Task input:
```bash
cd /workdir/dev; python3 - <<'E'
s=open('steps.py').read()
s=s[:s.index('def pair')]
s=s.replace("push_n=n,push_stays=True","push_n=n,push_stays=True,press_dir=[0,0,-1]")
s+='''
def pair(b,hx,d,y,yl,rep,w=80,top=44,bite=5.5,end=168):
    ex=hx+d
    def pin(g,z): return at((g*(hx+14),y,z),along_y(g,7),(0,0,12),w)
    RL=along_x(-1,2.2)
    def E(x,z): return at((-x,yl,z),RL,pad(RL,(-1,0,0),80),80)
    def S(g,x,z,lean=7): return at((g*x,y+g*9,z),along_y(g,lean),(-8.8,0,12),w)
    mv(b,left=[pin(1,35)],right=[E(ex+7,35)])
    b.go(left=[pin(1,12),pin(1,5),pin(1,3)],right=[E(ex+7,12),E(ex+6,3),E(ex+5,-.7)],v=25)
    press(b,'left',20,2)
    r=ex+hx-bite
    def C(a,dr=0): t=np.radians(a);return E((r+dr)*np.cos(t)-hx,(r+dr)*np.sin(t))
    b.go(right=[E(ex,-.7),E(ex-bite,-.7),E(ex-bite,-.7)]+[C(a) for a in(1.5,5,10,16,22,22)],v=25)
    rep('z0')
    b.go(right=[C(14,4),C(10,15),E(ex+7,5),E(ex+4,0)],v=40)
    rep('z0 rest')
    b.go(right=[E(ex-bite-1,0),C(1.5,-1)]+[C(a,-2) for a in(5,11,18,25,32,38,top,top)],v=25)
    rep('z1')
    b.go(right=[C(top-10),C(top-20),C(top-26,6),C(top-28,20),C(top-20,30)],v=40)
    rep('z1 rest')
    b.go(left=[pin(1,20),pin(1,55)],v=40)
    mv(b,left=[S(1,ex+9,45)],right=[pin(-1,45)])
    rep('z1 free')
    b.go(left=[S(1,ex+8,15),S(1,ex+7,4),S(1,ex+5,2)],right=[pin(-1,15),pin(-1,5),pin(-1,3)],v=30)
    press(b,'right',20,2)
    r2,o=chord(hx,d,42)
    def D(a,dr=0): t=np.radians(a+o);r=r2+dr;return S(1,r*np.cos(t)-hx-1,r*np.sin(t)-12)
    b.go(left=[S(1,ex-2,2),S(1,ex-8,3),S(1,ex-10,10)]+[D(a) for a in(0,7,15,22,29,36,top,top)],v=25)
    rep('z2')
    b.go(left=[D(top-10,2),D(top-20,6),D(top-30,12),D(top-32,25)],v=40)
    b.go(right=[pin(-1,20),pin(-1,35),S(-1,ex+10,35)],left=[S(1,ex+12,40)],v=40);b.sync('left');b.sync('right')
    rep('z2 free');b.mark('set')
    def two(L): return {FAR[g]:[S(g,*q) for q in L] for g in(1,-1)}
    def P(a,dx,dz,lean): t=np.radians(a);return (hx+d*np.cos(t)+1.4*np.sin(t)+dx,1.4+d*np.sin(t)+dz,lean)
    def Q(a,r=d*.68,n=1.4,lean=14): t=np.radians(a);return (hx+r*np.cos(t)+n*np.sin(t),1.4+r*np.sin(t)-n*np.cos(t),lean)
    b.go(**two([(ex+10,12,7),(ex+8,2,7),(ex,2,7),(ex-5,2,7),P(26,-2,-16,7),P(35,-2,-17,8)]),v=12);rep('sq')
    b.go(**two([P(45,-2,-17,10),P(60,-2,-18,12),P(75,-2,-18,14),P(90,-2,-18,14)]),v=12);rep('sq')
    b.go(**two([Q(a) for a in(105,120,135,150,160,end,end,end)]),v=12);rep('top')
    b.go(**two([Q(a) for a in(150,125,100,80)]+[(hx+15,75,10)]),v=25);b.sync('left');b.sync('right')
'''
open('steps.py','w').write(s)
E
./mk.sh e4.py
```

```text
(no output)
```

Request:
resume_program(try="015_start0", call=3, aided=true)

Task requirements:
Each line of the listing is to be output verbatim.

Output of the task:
```bash
cd /workdir/dev; python3 - <<'E'
s=open('steps.py').read()
s=s[:s.index('def pair')]
s=s.replace("push_n=n,push_stays=True","push_n=n,push_stays=True,press_dir=[0,0,-1]")
s+='''
def pair(b,hx,d,y,yl,rep,w=80,top=44,bite=5.5,end=168):
    ex=hx+d
    def pin(g,z): return at((g*(hx+14),y,z),along_y(g,7),(0,0,12),w)
    RL=along_x(-1,2.2)
    def E(x,z): return at((-x,yl,z),RL,pad(RL,(-1,0,0),80),80)
    def S(g,x,z,lean=7): return at((g*x,y+g*9,z),along_y(g,lean),(-8.8,0,12),w)
    mv(b,left=[pin(1,35)],right=[E(ex+7,35)])
    b.go(left=[pin(1,12),pin(1,5),pin(1,3)],right=[E(ex+7,12),E(ex+6,3),E(ex+5,-.7)],v=25)
    press(b,'left',20,2)
    r=ex+hx-bite
    def C(a,dr=0): t=np.radians(a);return E((r+dr)*np.cos(t)-hx,(r+dr)*np.sin(t))
    b.go(right=[E(ex,-.7),E(ex-bite,-.7),E(ex-bite,-.7)]+[C(a) for a in(1.5,5,10,16,22,22)],v=25)
    rep('z0')
    b.go(right=[C(14,4),C(10,15),E(ex+7,5),E(ex+4,0)],v=40)
    rep('z0 rest')
    b.go(right=[E(ex-bite-1,0),C(1.5,-1)]+[C(a,-2) for a in(5,11,18,25,32,38,top,top)],v=25)
    rep('z1')
    b.go(right=[C(top-10),C(top-20),C(top-26,6),C(top-28,20),C(top-20,30)],v=40)
    rep('z1 rest')
    b.go(left=[pin(1,20),pin(1,55)],v=40)
    mv(b,left=[S(1,ex+9,45)],right=[pin(-1,45)])
    rep('z1 free')
    b.go(left=[S(1,ex+8,15),S(1,ex+7,4),S(1,ex+5,2)],right=[pin(-1,15),pin(-1,5),pin(-1,3)],v=30)
    press(b,'right',20,2)
    r2,o=chord(hx,d,42)
    def D(a,dr=0): t=np.radians(a+o);r=r2+dr;return S(1,r*np.cos(t)-hx-1,r*np.sin(t)-12)
    b.go(left=[S(1,ex-2,2),S(1,ex-8,3),S(1,ex-10,10)]+[D(a) for a in(0,7,15,22,29,36,top,top)],v=25)
    rep('z2')
    b.go(left=[D(top-10,2),D(top-20,6),D(top-30,12),D(top-32,25)],v=40)
    b.go(right=[pin(-1,20),pin(-1,35),S(-1,ex+10,35)],left=[S(1,ex+12,40)],v=40);b.sync('left');b.sync('right')
    rep('z2 free');b.mark('set')
    def two(L): return {FAR[g]:[S(g,*q) for q in L] for g in(1,-1)}
    def P(a,dx,dz,lean): t=np.radians(a);return (hx+d*np.cos(t)+1.4*np.sin(t)+dx,1.4+d*np.sin(t)+dz,lean)
    def Q(a,r=d*.68,n=1.4,lean=14): t=np.radians(a);return (hx+r*np.cos(t)+n*np.sin(t),1.4+r*np.sin(t)-n*np.cos(t),lean)
    b.go(**two([(ex+10,12,7),(ex+8,2,7),(ex,2,7),(ex-5,2,7),P(26,-2,-16,7),P(35,-2,-17,8)]),v=12);rep('sq')
    b.go(**two([P(45,-2,-17,10),P(60,-2,-18,12),P(75,-2,-18,14),P(90,-2,-18,14)]),v=12);rep('sq')
    b.go(**two([Q(a) for a in(105,120,135,150,160,end,end,end)]),v=12);rep('top')
    b.go(**two([Q(a) for a in(150,125,100,80)]+[(hx+15,75,10)]),v=25);b.sync('left');b.sync('right')
'''
open('steps.py','w').write(s)
E
./mk.sh e4.py
```

```text
(no output)
```

Request:
resume_program(try="015_start0", call=3, aided=true)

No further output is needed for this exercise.